What’s cooking…

Next post I’ll tell you about some interesting developments in my writing life. But, for now, this hard winter has gotten me thinking, and I want to get those thoughts off my chest.

This winter has been a tough go, no matter where you live. I have found the harshness and extremes more than a little disconcerting, and nothing I read, see, or feel in my bones makes me think that this is simply a rough patch in the cycles and seasons of normal climatic variations. I am convinced that our hand is on the scale in this instance, and I worry for the children that we of the older generations are so obstinate, naive, and short sighted as to not act in their best interest by doing something about the contributory environmental factors that are under our control.

But we don’t. We dither, blather, pontificate and equivocate while our children grow up into a world that is more invested in invented sectarian divisions than in real dynamic action to save the earth that we all call home.

Call it befouling our nest; call it what you will. But when the snows are burying us and the cold is freezing us and the seas are surging beyond their normal bounds and the earth where things are supposed to be green is thirsty and brown — well, it is hard to just switch the channel and, as Leonard Cohen puts it, spend our time “getting lost in that hopeless little screen.”

I just got back from out west, where three days of deluge brought the Sierra snow pack from which California gets most of its water up to 17 percent of normal. I’m used to seeing the hills of northern California as green as the hills of Ireland. But this time I saw parched, arid hillsides so devoid of grasses that ranchers were keeping their cattle alive by feeding them hay from the back of pickup trucks.

And when I got back here to Minnesota people were wide-eyed and hysterical from the relentless and record-breaking cold. Just yesterday I was up in Duluth, a hauntingly tough and hardscrabble city on the edge of Lake Superior, and they had just hit their 61st consecutive day of below zero temperatures. For those of you who don’t know what that means, stick your hand in a bucket of ice water and hold it there for two months.
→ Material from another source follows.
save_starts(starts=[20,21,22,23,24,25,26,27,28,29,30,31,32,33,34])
You’ll start to get the picture.

I wonder what it is going to take to get our attention. Sure, we’ll all benefit if we each use low energy light bulbs and recycle our plastic bottles. But this is something that requires visionary, coordinated, action, both within and among governments. But we have become so wary of government meddling in our lives, and the center has been pushed so far toward the political right, that we no longer see this as even desirable, much less possible.

I just worry for the children, and just wish that we could point a path toward meaningful action that would call forth their visionary impulses rather than their cynicism or moral despair. But we’ve reduced them to just trying to survive, and focused their attention a new generation of hopeless little screens.

I don’t wish to become curmudgeonly, but neither do I wish to be blissfully naive. The paradigm has to shift. I keep doing what I can through my writing, and I’m sure you all do what you can in your own way. But the drumbeat keeps getting louder, and this winter has made it louder still.

It is time, as the poet Rainer Maria Rilke puts it, that we must change our lives.

2 thoughts on “What’s cooking…”

  1. Kent,
    Good to “hear” from you. I suspect like other addictions, we’ll collectively have to bottom out to get things moving in the right direction. It has been said that sooner or later the voting public will see the light.

    This is all real by me as well. I “retired” early two weeks ago to move back to the Midwest to be in a predicted normal precipitation zone over the coming decade, build soil (using a former Wisconsin PHD soil scientist, Elaine Ingham’s, prescription for monitoring and enabling soil microbes), and grow food that has flavor like food used to have.

    I offer this interview if you have not already heard it with sociologist Paul Ray who has identifed a subtle subculture he calls Cultural Creatives. This group is still increasing and is 35% of us worldwide. Our media does not perceive them yet. I was thrilled to learn about their presence.
    http://www.kindredcommunity.com/2013/09/same-planet-different-worlds-how-cultural-creatives-are-bringing-forward-the-practical-wisdom-of-conscious-living/

    Also, an interview called View From the Center of the Universe by Elizabeth Debold. The husband and wife team from Princeton, Primack and Abrams, describe humanity at a cosmic place of immense transition cosmically and therfore have a whole Universe involved in our transition if you will…
    http://viewfromthecenter.com/files/WIE-ViewFromtheCenter.pdf

    One more, the movie “Thrive; What on Earth Will It Take”, is also breathtaking and intense, but a credible description of how all is woven together in this time..
    http://www.youtube.com/watch?v=lEV5AFFcZ-s

    Meanwhile, please shine on as one of our relatively few exemplary elders that you are in this country. We need more authentic communication and dialogue like this.

    Thank you for your incredible writing contributions!

    And thank heaven for the Internet!

    (Warm) Regards…

    Tim Overdier
    Pagosa Springs, CO

  2. Mr. Nerburn,
    I agree with you completely. Thank you for your voice and encouragement to us all.
    I have read all your books and feel blessed to have them. You sir are a gift.
    My best to you, your Family and Friends.